When a child loses a loved one, they will experience many emotions and each child will respond differently depending on their age. As they get older, they will also revisit the loss of their loved one with a different understanding and more questions. As parents, what we need to remember is that children can have a difficult time expressing what they are feeling during this time. Many children wonder what their new role may be in the family. The change in family dynamics will be an adjustment for the child. A child’s health can also be affected by the many emotions they are experiencing. This is why it’s so important for you to give your child permission, opportunities, and time to express their emotions.
Below are some things you can do to help your child through the grieving process:
Be honest and direct when answering their questions
Listen to them and validate emotions- Let them know that you are always ready to talk with them about it.
Grief workbooks – There are some great grief workbooks for children. One that I use when working with children. “When Someone Very Special Dies” by Marge Heegard.
Art activities- play dough, coloring, and painting are just some ideas. Many children love doing these activities and it’s a good way to help the child to start acknowledging their feelings. For example: You can ask the child to draw or make something that resembles how they are feeling today.
Exercise or dance – Any type of aerobic activity or sport is great. This also allows for opportunities for your child to talk with you.

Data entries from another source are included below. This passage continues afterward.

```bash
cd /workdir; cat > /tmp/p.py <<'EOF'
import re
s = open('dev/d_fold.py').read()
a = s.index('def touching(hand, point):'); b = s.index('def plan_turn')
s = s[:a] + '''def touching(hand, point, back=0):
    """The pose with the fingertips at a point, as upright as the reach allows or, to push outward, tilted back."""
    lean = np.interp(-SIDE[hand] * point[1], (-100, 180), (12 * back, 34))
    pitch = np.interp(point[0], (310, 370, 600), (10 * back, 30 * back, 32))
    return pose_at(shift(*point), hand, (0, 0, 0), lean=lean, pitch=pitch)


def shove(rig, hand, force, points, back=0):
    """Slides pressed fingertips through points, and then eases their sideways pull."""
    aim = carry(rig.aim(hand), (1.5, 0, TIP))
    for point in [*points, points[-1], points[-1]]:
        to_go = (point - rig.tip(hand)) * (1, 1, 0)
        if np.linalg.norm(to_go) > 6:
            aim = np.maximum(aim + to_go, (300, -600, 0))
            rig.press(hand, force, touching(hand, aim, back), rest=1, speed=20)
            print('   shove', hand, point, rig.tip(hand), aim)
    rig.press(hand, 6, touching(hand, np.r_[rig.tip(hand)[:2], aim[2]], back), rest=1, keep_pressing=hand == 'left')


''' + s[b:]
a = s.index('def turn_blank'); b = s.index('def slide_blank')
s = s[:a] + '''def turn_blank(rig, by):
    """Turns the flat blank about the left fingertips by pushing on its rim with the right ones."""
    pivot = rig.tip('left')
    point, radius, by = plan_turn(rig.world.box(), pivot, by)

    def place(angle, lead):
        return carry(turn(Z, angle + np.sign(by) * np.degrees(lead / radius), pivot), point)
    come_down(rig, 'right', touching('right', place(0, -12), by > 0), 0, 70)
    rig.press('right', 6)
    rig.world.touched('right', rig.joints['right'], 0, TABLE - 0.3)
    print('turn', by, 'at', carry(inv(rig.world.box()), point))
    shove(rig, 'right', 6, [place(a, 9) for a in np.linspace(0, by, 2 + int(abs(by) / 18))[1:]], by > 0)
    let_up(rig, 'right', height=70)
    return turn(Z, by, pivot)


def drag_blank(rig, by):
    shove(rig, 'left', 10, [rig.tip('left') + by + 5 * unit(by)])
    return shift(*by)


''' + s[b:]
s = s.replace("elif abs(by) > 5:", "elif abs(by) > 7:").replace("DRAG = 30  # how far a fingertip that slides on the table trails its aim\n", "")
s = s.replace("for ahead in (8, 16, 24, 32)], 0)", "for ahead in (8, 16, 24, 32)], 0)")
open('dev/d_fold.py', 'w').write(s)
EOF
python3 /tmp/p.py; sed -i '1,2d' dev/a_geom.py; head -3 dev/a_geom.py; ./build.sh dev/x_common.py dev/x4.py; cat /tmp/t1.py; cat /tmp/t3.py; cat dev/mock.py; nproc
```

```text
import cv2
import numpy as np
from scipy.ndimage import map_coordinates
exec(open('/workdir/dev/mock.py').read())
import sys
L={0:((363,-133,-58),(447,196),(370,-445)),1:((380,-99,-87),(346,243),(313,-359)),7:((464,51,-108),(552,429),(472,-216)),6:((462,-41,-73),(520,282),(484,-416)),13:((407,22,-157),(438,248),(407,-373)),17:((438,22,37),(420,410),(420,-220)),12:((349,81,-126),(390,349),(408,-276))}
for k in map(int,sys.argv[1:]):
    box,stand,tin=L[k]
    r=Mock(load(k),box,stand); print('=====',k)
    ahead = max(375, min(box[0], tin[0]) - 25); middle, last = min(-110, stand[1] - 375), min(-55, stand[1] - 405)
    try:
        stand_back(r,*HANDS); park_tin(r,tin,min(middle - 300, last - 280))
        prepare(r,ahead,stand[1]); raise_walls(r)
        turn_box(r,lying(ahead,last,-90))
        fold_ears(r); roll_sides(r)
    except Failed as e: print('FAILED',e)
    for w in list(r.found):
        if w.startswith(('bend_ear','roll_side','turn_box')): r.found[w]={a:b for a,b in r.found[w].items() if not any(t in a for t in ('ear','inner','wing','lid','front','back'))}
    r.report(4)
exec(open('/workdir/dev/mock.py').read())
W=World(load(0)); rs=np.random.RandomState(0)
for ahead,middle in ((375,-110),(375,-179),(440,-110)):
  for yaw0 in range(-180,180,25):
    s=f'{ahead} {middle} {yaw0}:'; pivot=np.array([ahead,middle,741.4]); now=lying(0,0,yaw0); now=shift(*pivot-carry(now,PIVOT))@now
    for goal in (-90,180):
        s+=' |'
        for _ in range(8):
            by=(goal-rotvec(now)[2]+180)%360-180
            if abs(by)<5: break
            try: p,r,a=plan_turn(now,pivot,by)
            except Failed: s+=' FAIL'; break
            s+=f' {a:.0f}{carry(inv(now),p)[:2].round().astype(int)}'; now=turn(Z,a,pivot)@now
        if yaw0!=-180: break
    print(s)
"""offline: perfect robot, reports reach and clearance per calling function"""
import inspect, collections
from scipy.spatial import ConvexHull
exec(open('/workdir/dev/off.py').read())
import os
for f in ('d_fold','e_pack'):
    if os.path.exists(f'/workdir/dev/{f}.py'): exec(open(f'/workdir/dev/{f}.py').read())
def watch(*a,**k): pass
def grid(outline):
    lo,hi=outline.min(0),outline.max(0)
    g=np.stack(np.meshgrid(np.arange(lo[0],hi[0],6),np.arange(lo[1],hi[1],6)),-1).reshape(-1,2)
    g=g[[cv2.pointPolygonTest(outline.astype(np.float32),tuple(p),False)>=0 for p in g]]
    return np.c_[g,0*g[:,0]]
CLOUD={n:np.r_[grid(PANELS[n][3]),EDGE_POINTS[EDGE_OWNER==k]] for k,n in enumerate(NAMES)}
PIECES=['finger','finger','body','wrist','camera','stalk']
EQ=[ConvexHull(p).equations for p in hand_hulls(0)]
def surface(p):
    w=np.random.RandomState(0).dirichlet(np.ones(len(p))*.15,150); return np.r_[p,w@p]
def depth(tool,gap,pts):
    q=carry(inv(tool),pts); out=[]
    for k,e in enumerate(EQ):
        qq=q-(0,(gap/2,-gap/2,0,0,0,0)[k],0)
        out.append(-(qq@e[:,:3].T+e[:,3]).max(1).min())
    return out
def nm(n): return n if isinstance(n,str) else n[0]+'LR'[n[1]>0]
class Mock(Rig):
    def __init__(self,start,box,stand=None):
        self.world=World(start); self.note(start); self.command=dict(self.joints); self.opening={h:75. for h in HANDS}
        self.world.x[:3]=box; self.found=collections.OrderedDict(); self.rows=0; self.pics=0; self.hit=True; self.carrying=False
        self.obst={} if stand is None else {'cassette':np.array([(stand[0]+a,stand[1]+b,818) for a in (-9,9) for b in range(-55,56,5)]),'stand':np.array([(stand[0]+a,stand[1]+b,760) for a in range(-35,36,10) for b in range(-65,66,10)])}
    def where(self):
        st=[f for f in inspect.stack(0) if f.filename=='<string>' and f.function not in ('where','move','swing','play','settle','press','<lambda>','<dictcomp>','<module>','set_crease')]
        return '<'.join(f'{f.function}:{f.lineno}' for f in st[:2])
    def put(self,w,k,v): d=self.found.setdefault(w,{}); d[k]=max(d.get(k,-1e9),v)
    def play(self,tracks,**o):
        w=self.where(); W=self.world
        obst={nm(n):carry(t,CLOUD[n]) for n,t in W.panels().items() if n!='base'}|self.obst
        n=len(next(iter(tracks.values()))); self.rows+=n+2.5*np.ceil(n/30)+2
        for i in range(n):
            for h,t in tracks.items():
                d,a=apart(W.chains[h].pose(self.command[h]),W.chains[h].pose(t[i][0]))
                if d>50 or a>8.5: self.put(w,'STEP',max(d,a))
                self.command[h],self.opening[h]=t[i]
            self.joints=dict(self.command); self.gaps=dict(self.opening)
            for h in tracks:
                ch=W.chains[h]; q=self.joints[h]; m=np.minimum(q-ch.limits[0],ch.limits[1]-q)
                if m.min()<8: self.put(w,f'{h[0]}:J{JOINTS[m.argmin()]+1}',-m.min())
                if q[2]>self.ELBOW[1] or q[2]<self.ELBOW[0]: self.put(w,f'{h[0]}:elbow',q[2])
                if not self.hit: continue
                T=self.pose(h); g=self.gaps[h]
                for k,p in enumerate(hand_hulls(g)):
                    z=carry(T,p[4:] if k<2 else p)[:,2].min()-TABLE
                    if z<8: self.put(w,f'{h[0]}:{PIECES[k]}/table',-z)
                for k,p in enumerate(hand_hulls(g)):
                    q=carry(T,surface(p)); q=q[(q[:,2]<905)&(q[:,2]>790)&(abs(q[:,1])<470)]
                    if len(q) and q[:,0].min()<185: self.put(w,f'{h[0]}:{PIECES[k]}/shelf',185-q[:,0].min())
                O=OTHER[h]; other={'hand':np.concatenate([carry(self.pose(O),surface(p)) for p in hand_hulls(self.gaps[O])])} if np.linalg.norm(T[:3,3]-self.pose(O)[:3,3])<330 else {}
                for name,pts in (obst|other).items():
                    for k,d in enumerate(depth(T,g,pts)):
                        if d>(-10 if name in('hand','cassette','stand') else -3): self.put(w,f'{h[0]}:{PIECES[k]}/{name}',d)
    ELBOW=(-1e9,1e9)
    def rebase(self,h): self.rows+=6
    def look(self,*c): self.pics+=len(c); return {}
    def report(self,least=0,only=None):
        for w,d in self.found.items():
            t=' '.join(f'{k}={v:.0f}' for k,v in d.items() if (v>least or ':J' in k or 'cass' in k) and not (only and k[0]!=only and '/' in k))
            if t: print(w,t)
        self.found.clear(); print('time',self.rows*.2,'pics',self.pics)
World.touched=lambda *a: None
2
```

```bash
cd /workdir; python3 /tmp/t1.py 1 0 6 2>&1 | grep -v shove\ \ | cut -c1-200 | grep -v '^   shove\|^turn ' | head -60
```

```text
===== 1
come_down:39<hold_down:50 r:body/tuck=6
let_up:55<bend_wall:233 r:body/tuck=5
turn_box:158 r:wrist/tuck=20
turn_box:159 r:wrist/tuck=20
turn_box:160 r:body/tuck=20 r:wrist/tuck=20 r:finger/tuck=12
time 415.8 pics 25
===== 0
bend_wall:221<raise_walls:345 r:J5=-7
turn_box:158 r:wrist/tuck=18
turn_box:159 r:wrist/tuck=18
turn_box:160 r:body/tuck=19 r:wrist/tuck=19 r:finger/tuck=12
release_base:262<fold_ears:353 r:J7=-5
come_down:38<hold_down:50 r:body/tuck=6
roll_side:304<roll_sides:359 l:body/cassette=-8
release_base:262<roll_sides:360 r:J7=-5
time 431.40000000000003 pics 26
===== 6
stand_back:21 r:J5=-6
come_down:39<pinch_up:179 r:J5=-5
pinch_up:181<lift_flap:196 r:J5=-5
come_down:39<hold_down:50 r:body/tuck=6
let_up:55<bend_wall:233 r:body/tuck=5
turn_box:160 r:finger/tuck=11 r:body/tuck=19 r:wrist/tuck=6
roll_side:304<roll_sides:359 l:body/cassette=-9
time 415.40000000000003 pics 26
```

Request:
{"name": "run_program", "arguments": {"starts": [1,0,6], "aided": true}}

For example: If you are playing catch with your child, they may start talking about everything including how they are feeling about the loss.
Grieve in front of your child – This encourages your child to grieve with you because they know it’s okay to share their feelings if you are expressing your emotions.
Reading books on grief and loss to your child.
Finding ways of remembering your loved one as a family. For example: Writing a message on a balloon and letting it go is something the entire family can do together on significant days.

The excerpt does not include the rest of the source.